Abstract

Electrochemical recharging behavior of a binder-free flexible carbon nanotube cloth (CNTC) material in respect to aqueous supercapacitor applications is reported. To provide high enough pseudocapacitance, the surface of CNTC was exposed to wet oxidative functionalization by a KMnO4 treatment in an acidic medium. We report the effect of a KMnO4 to CNT molar ratio on capacitance, electrical resistivity and specific surface area of the CNTC material. The change in the composition of oxygen-containing interfacial functional groups attached to the carbon surface is also investigated by X-ray photoelectron spectroscopy and temperature-programmed desorption methods. For the most oxidized CNTC sample the capacitance of ca. 71 F g−1 (29 µF cm−2BET) in 0.5 M H2SO4 (slightly decreasing with a scan rate up to 100 mV s−1) with the retention of ca. 99% during 30,000 recharging cycles as well as specific resistivity of ca. 31 µΩ m are achieved.
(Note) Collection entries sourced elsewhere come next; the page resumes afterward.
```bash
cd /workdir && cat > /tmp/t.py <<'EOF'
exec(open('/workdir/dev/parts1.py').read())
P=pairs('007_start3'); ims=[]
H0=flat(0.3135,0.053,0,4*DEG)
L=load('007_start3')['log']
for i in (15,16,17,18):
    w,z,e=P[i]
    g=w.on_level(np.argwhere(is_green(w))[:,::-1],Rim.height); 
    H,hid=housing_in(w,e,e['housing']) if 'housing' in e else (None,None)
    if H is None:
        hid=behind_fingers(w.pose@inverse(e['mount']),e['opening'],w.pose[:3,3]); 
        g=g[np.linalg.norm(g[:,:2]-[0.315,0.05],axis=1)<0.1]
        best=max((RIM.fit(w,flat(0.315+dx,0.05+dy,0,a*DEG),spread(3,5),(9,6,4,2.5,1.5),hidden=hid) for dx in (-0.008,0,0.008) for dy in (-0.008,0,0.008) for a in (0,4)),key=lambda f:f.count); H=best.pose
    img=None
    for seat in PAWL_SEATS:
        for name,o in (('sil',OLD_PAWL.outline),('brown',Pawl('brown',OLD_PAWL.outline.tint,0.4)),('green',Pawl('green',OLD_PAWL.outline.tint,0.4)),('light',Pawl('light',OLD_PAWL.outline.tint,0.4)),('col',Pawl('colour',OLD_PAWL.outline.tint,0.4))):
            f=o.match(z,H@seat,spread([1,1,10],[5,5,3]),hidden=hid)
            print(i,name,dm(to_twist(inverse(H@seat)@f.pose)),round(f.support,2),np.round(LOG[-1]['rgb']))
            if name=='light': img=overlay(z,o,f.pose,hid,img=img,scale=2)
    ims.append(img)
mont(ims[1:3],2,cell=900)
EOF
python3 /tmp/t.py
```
Finally, two flexible symmetric supercapacitor prototypes based on a 38% H2SO4 solution and operating at 1.3 or 1.5 V were assembled from the freestanding and graphite foil supported functionalized CNTC electrodes, respectively. For the former device, the volumetric capacitance of ca. 22 F cm−3, power density of ca. 10 kW l−1 and energy density of ca. 3 Wh l−1 (per total volume of both electrodes) are demonstrated. The issues of the long-term stability and self-discharge behavior of assembled prototypes are also considered. Reported results allow us to consider the functionalized CNTC material as a promising electrode material for flexible aqueous supercapacitors.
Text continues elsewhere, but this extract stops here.